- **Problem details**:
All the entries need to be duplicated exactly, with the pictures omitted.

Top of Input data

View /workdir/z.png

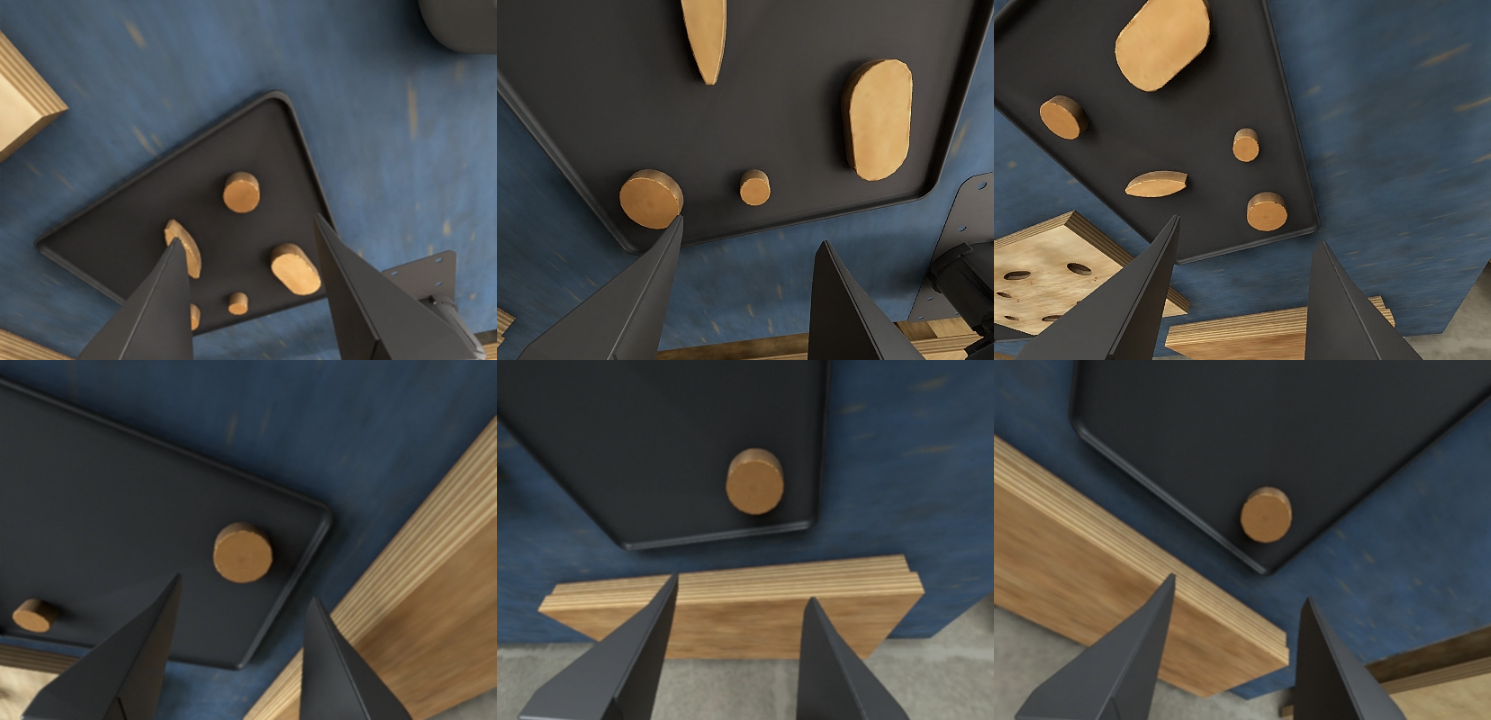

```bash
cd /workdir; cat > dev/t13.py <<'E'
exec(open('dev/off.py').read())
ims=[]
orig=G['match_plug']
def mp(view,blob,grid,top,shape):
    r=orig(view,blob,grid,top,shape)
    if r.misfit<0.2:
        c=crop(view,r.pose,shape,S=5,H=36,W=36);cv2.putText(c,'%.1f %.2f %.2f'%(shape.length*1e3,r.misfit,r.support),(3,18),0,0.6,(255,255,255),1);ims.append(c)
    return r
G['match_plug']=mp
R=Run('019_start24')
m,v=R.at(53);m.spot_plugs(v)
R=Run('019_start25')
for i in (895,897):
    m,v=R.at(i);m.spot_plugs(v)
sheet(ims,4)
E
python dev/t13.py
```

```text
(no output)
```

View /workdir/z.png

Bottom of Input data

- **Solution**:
View /workdir/z.png


```bash
cd /workdir; cat > dev/t13.py <<'E'
exec(open('dev/off.py').read())
ims=[]
orig=G['match_plug']
def mp(view,blob,grid,top,shape):
    r=orig(view,blob,grid,top,shape)
    if r.misfit<0.2:
        c=crop(view,r.pose,shape,S=5,H=36,W=36);cv2.putText(c,'%.1f %.2f %.2f'%(shape.length*1e3,r.misfit,r.support),(3,18),0,0.6,(255,255,255),1);ims.append(c)
    return r
G['match_plug']=mp
R=Run('019_start24')
m,v=R.at(53);m.spot_plugs(v)
R=Run('019_start25')
for i in (895,897):
    m,v=R.at(i);m.spot_plugs(v)
sheet(ims,4)
E
python dev/t13.py
```

```text
(no output)
```

View /workdir/z.png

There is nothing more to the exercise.